They were all Labs.
I was partnered up with three different guide dogs. All were yellow labs. Most were just about blond or creamy white. But boy could they shed.
My first guide was named Axle. He was about 20 or 21 months when I started working with him. He was trained first by a little 4-H girl who worked in a group of 4-Hers. They all worked on obedience training. Sit, stay, down, etc. Then after eight or ten months the dogs were sent back to the guide dog school in San Rafael for advanced guide training.
One thing for certain they did NOT train them to eat chocolate candy. Supposedly chocolate is almost like poison for most dogs. Can quickly empty out their stomachs.
Never the less, on one occasion we visiting my folks in southern California.
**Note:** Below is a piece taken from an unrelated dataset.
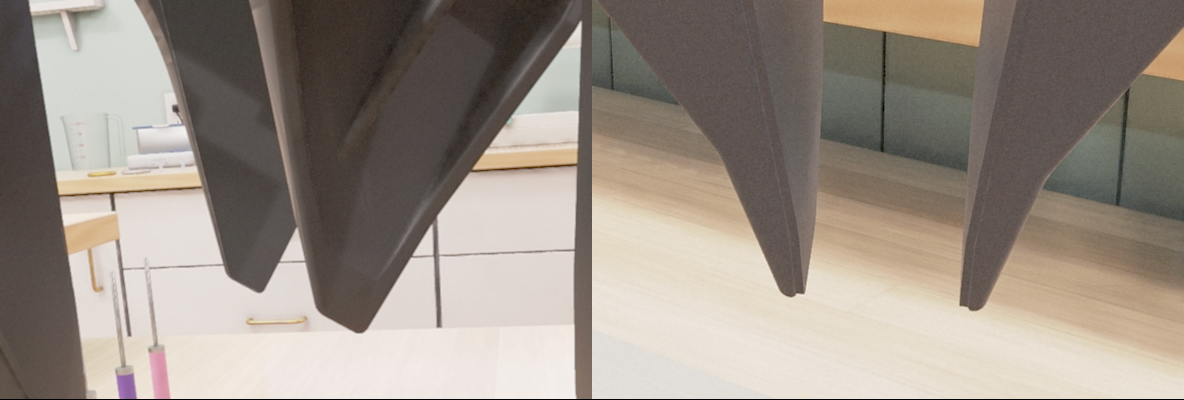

Axle was left in a back bedroom with our luggage. Luggage we thought was locked. In one small suitcase was a fully wrapped one pound box of See’s candy. One pound of “Nuts and Chews.” My favorite.
Axle’s nose was telling him there is something most delicious in one of those flight bags.
But to make a long story a bit shorter, when we got back from a short trip to somewhere, we walked in the back bedroom. So the one luggage bag fully open, the one-pound box of See’s was completely unwrapped, and every morsel was eaten. Gone. Eaten by a pooch who pretended to not know what was going on. ‘Oh hey, what happened here,’ he might had thought.
But anyway, that evening and as usual Axle was asleep on the floor by my bed. Then suddenly and about 2-AM Axle nudged my elbow with his very wet nose. At that moment and after collecting my thoughts, I knew what that wet nose meant.
I leashed him up and quickly took Axle out the back door and out on the nearby grass and let him go. And go he went. Woosh. It all came out. Like an open faucet flowing used chocolate. It was not a pretty sight. Never mind the smell.